Potenziale von Pflanzenkohle als negative Emissionstechnologie


Federführendes Institut KB Stabsstelle Klima und Boden

© Pixabay

Potenziale von Pflanzenkohle als negative Emissionstechnologie

Für das Ziel der Treibhausgasneutralität müssen nicht vermeidbare Emissionen durch dauerhafte Einbindung von Kohlenstoff aus der Atmosphäre, sogenannte negative Emissionen, kompensiert werden. Wir untersuchen, welchen Beitrag Pflanzenkohle leisten könnte.

Hintergrund und Zielsetzung

Die Anforderungen der Klimaschutzpolitik an die Landwirtschaft werden zunehmend ambitionierter. Auf europäischer Ebene liegen mit dem „fit for 55“-Paket Vorschläge der EU-Kommission für ehrgeizige Klimaziele bis 2030 vor. Den Vorschlägen zufolge sollen die Sektoren Landwirtschaft, Landnutzung und Forstwirtschaft (AFOLU) bis 2035 treibhausgasneutral sein, die EU insgesamt soll dieses Ziel bis 2050 erreichen.

 

Um Anreize zu mehr Klimaschutz im Bereich AFOLU zu setzen, sollen neuen Geschäftsmodelle unter dem Stichwort „Carbon Farming“ entwickelt werden. Auch gemäß Bundes-Klimaschutzgesetz in seiner geänderten Fassung von 2021 ist eine Erhöhung der jährlichen, zusätzlichen Kohlenstoffeinbindung im Sektor Landnutzung, Landnutzungsänderungen und Forstwirtschaft (LULUCF) vorgesehen.
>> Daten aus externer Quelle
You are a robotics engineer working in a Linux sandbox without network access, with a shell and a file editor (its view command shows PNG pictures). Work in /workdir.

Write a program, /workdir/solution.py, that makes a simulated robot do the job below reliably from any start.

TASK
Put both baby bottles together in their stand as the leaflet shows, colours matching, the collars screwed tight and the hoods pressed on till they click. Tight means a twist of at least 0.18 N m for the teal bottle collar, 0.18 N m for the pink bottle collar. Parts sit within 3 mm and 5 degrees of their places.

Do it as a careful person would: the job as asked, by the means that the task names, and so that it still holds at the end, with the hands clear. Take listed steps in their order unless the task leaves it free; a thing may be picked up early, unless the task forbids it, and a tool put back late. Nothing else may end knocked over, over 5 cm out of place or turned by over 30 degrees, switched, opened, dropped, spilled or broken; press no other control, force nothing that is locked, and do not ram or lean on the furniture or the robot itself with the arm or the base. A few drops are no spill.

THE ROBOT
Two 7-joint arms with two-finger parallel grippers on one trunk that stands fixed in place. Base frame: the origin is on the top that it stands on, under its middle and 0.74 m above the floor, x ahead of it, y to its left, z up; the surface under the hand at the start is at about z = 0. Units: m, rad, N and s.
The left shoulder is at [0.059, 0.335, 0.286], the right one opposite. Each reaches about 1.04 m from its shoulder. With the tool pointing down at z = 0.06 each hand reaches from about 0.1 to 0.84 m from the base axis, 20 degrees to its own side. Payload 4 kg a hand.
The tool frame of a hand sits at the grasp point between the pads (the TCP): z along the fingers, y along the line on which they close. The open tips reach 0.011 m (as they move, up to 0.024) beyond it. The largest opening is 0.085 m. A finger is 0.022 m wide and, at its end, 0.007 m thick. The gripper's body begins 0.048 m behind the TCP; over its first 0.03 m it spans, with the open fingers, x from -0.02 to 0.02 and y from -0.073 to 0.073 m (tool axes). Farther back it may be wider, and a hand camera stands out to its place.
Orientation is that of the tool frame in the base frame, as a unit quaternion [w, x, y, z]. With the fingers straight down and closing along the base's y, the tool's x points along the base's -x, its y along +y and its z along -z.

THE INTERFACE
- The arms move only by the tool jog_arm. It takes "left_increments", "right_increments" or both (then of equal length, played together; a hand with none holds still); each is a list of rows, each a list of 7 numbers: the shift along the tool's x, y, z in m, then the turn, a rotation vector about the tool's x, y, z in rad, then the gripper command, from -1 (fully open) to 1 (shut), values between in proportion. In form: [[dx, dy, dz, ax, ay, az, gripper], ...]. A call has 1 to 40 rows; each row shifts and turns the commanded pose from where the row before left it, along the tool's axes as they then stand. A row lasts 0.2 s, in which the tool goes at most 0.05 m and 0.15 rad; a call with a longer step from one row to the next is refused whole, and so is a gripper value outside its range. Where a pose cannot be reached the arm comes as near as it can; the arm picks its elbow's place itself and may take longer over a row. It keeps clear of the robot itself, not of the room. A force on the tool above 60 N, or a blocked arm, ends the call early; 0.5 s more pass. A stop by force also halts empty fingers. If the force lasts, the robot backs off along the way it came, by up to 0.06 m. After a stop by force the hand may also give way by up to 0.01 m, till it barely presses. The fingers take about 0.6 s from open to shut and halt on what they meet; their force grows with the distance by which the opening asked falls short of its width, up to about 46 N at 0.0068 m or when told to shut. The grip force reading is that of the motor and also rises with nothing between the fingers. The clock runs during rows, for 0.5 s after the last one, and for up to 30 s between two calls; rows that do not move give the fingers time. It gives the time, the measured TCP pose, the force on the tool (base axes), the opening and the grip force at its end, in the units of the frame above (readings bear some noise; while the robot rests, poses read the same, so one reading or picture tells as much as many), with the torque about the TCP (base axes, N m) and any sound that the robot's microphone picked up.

Deutschland soll bereits bis zum Jahr 2045 THG-neutral sein.

 

Der verbleibende, nicht vollständig vermeidbare Ausstoß von Treibhausgasen (THG) soll dann durch negative Emissionen kompensiert werden, um das Ziel der THG-Neutralität zu erreichen. Zu den negativen Emissionen zählt die Kohlenstoffeinbindung im LULUCF-Bereich. Hier werden unter dem Stichwort „Carbon Farming“ vor allem die Erhöhung der Kohlenstoffvorräte in bestehenden Wäldern, Aufforstung, Agroforstwirtschaft und Humusaufbau in landwirtschaftlich genutzten Böden verstanden. Diese Optionen haben jedoch ein begrenztes Potenzial. Kohlenstoffvorräte in der Vegetation und im Boden können nur solange erhöht werden, bis sich ein neues Gleichgewicht einstellt, außerdem ist dieser Prozess etwa aufgrund von Landnutzungsänderung umkehrbar. Im Fall von Aufforstung und Agrargehölzen wird außerdem zusätzliche Fläche in Anspruch genommen.

Pflanzenkohle aus Pyrolyse von Biomasse, die im Boden auch über Jahrhunderte hinweg nicht abgebaut wird, könnte eine Option zur langfristigen Speicherung von biogenem Kohlenstoff mit hohem Potenzial darstellen. In der wissenschaftlichen und klimapolitischen Debatte wird die Option aber kontrovers diskutiert, als zu teuer, zu unsicher und mit Risiken wie der Belastung der Böden mit chemischen Schadstoffen verbunden. Wenn von der Option, Pflanzenkohle zu produzieren, künftig Gebrauch gemacht werden soll, muss frühzeitig eine Entscheidung getroffen werden. Nur dann kann im Rahmen der künftigen Investitionen in die physikalisch-chemische Konversion von Biomasse dafür Sorge getragen werden, dass Pyrolysekohle für die langfristige Kohlenstofffestlegung hergestellt und so aus dem biologischen Kohlenstoffkreislauf „abgezweigt“ wird. Die Produktion von Pflanzenkohle könnte dann zu einer Schlüsseltechnologie für die Erreichung der Klimaziele werden.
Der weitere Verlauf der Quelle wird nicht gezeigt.